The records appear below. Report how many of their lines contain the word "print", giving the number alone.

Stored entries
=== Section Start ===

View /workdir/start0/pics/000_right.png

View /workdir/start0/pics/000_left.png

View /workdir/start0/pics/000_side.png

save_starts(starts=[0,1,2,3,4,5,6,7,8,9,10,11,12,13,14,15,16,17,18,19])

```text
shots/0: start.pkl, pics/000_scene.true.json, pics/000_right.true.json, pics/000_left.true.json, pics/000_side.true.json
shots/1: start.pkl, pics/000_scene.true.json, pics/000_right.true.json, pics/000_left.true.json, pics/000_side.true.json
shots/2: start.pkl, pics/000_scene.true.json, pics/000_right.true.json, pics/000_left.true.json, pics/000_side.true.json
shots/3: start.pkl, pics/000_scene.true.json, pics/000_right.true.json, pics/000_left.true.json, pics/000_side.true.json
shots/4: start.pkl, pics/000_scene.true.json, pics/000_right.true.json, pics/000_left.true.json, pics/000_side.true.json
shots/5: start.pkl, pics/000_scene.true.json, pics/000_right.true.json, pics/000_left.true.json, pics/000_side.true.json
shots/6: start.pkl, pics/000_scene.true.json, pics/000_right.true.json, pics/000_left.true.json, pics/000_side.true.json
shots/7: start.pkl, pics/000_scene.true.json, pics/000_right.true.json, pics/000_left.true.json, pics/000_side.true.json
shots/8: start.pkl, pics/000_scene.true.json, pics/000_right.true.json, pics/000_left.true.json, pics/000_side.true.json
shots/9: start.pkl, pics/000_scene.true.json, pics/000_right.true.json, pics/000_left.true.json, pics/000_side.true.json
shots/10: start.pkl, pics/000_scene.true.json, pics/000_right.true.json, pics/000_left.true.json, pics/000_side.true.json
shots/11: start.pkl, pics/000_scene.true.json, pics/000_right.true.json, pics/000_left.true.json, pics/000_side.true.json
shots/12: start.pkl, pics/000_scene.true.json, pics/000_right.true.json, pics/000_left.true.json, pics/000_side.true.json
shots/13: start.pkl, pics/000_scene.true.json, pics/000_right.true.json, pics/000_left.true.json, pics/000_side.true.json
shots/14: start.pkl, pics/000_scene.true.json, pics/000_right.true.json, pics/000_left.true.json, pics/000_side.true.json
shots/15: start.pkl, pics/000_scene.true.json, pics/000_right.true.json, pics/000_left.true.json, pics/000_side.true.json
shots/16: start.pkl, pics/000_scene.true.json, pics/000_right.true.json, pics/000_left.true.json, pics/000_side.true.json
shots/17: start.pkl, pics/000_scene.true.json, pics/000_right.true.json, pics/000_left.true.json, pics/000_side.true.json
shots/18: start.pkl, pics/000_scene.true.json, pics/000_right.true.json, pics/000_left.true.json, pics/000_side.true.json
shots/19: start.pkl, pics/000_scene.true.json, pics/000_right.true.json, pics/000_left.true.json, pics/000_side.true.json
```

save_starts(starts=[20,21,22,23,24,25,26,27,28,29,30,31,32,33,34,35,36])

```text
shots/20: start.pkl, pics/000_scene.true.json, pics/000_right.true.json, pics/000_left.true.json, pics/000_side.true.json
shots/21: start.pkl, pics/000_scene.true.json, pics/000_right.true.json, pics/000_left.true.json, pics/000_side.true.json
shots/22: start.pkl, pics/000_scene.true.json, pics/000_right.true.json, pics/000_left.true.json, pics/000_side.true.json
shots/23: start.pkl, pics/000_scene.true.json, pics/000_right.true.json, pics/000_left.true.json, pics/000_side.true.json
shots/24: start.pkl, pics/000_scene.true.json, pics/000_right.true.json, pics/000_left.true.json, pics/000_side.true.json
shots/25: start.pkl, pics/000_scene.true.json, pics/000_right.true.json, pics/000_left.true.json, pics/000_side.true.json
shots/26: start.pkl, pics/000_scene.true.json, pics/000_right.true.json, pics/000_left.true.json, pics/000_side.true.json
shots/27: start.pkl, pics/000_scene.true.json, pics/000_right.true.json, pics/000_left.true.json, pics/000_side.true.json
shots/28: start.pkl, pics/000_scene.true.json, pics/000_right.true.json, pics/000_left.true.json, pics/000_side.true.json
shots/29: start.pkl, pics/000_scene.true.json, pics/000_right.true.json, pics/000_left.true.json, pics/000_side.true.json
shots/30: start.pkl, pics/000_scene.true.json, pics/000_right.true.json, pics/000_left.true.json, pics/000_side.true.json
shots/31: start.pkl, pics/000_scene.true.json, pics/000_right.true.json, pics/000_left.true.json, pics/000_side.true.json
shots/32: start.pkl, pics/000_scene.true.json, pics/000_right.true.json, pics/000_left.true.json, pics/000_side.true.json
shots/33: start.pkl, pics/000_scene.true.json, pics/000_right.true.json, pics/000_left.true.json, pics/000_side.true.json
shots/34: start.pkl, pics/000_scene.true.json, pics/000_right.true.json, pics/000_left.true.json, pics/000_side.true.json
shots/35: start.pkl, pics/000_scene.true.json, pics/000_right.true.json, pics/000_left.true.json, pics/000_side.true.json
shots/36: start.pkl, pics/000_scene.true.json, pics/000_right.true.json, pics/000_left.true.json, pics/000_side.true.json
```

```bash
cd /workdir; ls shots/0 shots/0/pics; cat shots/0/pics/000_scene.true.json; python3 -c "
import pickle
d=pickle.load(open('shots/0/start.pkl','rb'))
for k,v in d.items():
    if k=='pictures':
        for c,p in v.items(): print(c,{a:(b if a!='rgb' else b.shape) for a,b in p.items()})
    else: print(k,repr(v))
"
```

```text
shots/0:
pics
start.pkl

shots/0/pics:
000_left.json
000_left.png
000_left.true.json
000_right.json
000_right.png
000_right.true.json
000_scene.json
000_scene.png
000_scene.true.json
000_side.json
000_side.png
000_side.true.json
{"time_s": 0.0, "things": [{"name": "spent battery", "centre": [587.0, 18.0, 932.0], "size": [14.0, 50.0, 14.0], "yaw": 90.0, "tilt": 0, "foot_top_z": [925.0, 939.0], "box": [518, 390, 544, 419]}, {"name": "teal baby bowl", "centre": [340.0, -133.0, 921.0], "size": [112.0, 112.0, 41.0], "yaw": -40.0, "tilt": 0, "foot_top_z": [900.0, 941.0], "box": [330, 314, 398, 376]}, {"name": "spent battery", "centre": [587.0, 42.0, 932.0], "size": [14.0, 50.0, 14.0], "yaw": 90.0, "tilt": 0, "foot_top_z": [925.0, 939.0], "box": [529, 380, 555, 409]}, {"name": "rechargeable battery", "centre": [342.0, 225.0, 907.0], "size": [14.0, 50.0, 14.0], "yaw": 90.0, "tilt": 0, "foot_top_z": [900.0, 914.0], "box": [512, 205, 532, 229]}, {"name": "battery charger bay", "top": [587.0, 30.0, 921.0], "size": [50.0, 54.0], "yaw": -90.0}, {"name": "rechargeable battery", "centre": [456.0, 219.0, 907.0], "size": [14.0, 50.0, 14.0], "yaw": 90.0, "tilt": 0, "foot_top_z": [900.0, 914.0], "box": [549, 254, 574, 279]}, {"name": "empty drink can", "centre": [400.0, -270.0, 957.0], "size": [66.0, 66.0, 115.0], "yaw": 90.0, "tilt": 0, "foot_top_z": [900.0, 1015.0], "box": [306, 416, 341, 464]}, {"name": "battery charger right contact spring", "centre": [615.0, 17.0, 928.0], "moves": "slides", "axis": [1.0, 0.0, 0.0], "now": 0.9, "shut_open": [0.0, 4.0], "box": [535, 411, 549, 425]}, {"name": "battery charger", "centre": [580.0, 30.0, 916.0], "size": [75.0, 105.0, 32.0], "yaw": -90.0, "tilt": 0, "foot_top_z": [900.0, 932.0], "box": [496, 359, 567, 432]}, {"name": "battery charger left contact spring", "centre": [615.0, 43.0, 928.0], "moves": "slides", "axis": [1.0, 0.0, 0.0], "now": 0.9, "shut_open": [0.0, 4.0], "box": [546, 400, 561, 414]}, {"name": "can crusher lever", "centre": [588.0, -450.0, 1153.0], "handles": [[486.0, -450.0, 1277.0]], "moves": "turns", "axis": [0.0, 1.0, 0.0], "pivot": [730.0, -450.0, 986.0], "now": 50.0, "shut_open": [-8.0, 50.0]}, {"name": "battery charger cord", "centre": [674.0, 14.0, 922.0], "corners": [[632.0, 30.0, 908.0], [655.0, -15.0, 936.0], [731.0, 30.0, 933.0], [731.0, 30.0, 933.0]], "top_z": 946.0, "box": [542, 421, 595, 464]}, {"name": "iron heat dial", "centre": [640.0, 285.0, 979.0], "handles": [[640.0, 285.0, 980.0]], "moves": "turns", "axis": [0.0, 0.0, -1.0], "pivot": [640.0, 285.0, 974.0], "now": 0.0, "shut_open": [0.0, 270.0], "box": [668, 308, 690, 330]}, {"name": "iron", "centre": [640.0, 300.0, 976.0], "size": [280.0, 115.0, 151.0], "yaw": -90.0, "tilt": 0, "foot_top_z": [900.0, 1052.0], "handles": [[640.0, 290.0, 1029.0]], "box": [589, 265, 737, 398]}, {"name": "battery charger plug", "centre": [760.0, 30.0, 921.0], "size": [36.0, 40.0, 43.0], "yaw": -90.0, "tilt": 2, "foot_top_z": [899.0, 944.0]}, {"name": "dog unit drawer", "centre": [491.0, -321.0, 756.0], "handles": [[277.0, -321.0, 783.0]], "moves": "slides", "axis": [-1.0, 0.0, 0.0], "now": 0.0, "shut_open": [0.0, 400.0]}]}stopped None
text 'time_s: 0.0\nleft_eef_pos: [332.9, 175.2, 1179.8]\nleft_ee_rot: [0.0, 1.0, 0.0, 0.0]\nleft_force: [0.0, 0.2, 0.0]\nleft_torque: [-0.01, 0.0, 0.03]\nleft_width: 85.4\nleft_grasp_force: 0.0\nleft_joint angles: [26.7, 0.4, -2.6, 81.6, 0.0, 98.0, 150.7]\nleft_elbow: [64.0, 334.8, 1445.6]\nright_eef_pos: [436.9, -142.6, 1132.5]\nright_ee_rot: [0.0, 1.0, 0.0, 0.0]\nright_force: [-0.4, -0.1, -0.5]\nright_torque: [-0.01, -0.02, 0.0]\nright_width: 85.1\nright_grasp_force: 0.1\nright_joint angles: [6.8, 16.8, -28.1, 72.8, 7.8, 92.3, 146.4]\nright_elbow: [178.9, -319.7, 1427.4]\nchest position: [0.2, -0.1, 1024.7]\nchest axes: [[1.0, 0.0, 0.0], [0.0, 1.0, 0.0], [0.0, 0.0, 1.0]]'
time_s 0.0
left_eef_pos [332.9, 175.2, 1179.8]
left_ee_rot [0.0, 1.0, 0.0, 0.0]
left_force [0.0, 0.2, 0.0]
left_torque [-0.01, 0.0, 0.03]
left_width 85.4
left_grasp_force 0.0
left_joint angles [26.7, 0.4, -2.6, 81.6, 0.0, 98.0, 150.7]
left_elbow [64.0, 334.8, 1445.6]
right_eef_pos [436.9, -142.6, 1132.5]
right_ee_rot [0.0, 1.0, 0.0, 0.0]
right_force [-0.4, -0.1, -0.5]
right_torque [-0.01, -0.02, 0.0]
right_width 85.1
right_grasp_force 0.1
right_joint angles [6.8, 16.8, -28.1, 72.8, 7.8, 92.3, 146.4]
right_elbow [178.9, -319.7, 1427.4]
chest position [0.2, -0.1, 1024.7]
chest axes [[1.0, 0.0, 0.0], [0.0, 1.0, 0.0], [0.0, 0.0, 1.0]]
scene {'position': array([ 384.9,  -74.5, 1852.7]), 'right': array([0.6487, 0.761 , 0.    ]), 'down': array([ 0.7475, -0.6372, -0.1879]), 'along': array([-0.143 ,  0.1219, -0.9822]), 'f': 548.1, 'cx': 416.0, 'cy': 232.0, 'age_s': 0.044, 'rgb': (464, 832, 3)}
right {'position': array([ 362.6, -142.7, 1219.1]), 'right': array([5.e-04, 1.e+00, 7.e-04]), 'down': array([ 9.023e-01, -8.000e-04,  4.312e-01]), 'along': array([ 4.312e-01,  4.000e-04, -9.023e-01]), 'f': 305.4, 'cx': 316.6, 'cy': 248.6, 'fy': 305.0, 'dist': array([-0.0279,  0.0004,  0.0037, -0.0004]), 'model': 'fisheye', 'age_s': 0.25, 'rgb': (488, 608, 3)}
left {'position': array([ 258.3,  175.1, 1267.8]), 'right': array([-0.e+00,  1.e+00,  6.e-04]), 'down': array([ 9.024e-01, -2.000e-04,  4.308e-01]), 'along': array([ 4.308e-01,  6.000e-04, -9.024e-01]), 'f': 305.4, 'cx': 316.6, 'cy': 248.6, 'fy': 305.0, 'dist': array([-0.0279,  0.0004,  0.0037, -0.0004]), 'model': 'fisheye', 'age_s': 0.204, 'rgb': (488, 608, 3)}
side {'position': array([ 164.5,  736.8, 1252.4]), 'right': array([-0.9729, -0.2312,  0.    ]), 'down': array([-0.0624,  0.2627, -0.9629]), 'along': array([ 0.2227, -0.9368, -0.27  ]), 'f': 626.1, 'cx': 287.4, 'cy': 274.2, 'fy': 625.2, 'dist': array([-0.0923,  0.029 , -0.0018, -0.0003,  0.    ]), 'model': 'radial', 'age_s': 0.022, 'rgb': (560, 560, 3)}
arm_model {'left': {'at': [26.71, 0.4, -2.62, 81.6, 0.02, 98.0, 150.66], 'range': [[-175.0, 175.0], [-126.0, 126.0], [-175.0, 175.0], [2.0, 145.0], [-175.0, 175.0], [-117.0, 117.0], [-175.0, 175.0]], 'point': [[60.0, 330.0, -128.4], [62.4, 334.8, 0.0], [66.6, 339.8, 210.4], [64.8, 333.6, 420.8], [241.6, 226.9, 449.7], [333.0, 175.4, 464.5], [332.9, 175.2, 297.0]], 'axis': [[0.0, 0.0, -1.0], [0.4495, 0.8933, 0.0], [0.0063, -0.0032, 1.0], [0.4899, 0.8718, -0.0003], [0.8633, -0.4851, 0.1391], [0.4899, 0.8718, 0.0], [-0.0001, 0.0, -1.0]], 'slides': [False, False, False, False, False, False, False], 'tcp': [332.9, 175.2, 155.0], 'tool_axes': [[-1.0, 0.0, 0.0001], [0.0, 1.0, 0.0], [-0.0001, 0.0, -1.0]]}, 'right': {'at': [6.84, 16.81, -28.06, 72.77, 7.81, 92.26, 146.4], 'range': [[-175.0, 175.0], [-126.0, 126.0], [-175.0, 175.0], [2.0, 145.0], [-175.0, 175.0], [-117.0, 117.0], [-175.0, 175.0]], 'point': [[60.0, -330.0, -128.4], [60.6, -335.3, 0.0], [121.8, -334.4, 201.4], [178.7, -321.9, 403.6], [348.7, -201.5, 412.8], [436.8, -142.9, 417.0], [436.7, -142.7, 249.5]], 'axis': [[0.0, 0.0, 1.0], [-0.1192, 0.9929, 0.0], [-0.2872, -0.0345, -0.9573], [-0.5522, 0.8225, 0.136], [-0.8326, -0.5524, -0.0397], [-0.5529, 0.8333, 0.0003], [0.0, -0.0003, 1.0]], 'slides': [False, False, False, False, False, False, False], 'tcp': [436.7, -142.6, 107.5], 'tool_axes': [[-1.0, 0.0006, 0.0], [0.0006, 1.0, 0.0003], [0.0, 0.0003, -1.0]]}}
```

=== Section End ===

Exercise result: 2